Para salvarnos, debemos rechazar con valentía el pecado y remover los obstáculos que acumulan a nuestro paso los enemigos de nuestra alma; vivir en la gracia santificante, cumplir los divinos mandamientos y rezar cada día.
Después del pecado original, para conseguir la salvación eterna, tenemos que luchar enérgicamente contra el pecado – que es el enemigo número uno y, en cierto sentido, el único que tenemos enfrente. Tenemos que luchar también contra el mundo, demonio y carne, que no cesan de acumular obstáculos en nuestro camino como amigos y aliados del pecado. Si el mundo, es decir, los hombres que viven sin tener cuenta de la Ley de Dios, el demonio y la carne son tan peligrosos y temibles, es únicamente porque vienen del pecado y conducen a él.
Nunca nos pondremos suficientemente en guardia contra este mortal enemigo de nuestra alma, por que por un solo pecado mortal, podemos perdernos eternamente. Tener un pecado mortal es mil veces peor que tener el SIDA, cáncer y lepra juntos.
Examinemos un poco lo que es el pecado mortal, cual es su malicia, cuáles son los daños que nos hace, qué armas y remedios tenemos para luchar y triunfar de él.
¿Qué es el pecado mortal?
El pecado mortal es una trasgresión voluntaria de la Ley de Dios en materia grave. Es una rebeldía contra Dios.
Dios tiene su Ley. En su infinita sabiduría ha sabido resumirla en los diez mandamientos. La Iglesia, con Divina autoridad ha añadido algunos otros, con el fin de hacernos cumplir con mayor facilidad y perfección los divinos preceptos.
Cuando el hombre, dándose perfecta cuenta de que lo que va hacer está gravemente prohibido por la ley de Dios o de la Iglesia, quiere hacerlo a pesar de todo, comete un pecado mortal que pone completamente de espaldas a Dios y le vincula a las cosas creadas, en las que coloca su último fin renunciando a la salvación eterna.
Para que un pecado sea mortal hay tres condiciones:
1) Advertencia perfecta por parte del entendimiento,
2) Consentimiento perfecto, o plena aceptación por parte de la voluntad.
3) Materia grave prohibida por Dios.
Los efectos inmediatos del pecado son:
1) Aversión a Dios del que se separa voluntariamente al despreciar sus mandamientos, y es lo que constituye lo formal o el alma del pecado;
2) Conversión a las cosas creadas mediante su goce ilícito, que constituye lo material o el cuerpo del pecado.
3) He aquí unos ejemplos de pecado mortal que conducen al infierno. San Pablo nos advierte: “Fornicación y cualquiera impureza o avaricia, ni siquiera se nombre entre vosotros, como conviene a santos, ni torpeza, ni vana palabra, ni bufonerías…Porque tened bien entendido que ningún fornicario, impuro avaro que es lo mismo que idólatra tiene parte en el reino de Cristo y de Dios. Nadie os engañe con vanas palabras, pues por estas cosas descarga la ira de Dios sobre los hijos de la desobediencia. No os hagáis pues copartícipes de ellos” (Efesios 5, 3-7). Lo que dicen o hacen los pecadores no vale nada. NO debemos participar de sus locuras o aprobarlas.

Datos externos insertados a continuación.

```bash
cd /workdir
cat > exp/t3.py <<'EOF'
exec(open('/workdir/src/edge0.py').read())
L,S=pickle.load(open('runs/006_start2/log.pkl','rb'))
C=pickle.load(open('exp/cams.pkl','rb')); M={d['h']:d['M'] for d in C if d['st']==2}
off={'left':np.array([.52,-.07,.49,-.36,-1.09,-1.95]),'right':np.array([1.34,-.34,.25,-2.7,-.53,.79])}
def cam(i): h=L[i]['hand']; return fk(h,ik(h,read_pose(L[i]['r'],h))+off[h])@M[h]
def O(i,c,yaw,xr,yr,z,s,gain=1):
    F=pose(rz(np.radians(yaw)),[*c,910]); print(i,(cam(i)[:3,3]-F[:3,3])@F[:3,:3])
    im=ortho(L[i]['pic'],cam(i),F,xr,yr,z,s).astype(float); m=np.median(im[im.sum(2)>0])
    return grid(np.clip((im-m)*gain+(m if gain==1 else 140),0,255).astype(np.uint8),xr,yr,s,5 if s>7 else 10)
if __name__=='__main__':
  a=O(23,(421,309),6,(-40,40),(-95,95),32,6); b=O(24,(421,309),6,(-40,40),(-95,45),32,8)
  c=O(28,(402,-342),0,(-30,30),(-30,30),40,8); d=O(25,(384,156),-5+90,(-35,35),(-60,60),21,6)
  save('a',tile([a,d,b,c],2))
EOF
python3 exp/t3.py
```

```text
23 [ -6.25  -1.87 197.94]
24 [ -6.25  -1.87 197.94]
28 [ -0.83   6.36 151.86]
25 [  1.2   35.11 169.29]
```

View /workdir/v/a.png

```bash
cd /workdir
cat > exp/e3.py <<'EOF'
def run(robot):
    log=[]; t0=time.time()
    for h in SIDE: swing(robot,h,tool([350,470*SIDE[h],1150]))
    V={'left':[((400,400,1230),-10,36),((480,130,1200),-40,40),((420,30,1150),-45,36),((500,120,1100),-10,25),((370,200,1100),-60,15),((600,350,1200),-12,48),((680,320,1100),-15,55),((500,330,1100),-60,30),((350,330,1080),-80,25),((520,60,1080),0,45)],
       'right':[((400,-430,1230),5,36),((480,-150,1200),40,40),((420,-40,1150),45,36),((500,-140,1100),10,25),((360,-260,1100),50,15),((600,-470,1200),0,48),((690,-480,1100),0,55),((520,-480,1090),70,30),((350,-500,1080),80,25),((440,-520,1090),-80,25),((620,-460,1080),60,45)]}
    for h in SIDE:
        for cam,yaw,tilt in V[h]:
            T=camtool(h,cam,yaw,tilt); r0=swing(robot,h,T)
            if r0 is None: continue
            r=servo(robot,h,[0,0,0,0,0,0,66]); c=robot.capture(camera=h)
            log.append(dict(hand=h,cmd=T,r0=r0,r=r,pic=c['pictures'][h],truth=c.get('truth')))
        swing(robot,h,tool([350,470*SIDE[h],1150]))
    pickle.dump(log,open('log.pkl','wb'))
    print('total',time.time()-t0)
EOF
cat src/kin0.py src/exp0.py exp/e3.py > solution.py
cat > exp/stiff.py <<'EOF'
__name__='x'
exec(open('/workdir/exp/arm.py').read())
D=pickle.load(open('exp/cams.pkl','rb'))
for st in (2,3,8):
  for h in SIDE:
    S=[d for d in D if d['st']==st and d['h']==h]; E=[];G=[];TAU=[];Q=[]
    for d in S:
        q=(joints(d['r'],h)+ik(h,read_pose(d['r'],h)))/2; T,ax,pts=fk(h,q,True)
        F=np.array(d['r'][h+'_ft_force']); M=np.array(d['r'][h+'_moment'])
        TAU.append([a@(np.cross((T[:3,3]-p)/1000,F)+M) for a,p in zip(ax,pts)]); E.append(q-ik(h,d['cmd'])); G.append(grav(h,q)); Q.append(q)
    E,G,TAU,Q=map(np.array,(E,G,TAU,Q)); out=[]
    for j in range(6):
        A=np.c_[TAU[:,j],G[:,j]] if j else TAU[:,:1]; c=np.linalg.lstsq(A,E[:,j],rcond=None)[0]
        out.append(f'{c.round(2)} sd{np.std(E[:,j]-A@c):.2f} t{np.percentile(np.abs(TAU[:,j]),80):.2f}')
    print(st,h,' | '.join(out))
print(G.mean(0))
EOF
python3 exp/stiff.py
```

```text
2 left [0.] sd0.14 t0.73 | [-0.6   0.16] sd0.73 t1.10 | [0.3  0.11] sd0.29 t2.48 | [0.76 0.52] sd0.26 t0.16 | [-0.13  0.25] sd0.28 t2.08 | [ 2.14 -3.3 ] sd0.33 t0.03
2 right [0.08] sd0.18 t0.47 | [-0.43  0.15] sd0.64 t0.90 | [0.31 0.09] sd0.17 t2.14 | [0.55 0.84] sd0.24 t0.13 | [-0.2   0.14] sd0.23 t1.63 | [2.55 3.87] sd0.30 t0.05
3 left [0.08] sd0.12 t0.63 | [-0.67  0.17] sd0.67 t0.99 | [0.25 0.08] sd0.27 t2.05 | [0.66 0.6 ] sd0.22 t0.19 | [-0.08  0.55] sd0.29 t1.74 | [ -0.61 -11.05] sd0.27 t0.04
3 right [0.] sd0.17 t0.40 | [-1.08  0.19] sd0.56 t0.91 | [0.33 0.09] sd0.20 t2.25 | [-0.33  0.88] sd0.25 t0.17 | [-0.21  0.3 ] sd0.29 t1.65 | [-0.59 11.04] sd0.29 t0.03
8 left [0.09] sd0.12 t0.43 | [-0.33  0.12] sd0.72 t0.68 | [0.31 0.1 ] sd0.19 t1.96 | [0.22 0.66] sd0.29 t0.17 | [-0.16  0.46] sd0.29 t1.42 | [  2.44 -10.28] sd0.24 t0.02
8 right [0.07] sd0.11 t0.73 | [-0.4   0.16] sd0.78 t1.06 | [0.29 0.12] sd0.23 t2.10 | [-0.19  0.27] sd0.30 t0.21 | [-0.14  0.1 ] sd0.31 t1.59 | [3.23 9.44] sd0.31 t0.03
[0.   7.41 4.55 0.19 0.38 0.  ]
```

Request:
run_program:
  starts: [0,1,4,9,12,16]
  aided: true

Dios mismo nos advierte hablando de pecado graves: “NO os hagáis ilusiones. Ni los fornicarios, ni los idólatras, ni los adúlteros, ni los afeminados, ni los sodomitas, ni los maldicientes, in los que viven de rapiña, heredaran el reino de Dios”. (I Corintios. 6,9-11).
La malicia del pecado mortal
Ninguna inteligencia creada o creable podrá jamás darse cuenta perfecta del espantoso desorden que encierra el pecado mortal. Rechazar a Dios a sabiendas y escoger en su lugar a una vilísima criatura en la que se coloca la suprema felicidad y último fin envuelve un desorden tan monstruos e incomprensible, que sólo la locura y atolondramiento del pecador puede alguna manera explicarlo. El ejemplo de la pobre pastorcita de la que el rey se prendo y la desposó consigo, haciendo la reina, y que de pronto abandona el palacio real y se marcha en plan de adulterio con un miserable seductor, no ofrece sino un pálido reflejo de la increíble monstruosidad del pecado.
El mismo Dios, infinitamente bueno y misericordioso, que tiene entrañas de padre para todas su criatura s y que nos ha dicho en la sagrada Escritura (Ezequiel 33,11) , sabemos que por un solo que no quiere la muerte del pecador, sino que se convierta y viva, sabemos que por un solo pecado mortal:
a) Convirtió a millones de ángeles en horribles demonios para toda la eternidad.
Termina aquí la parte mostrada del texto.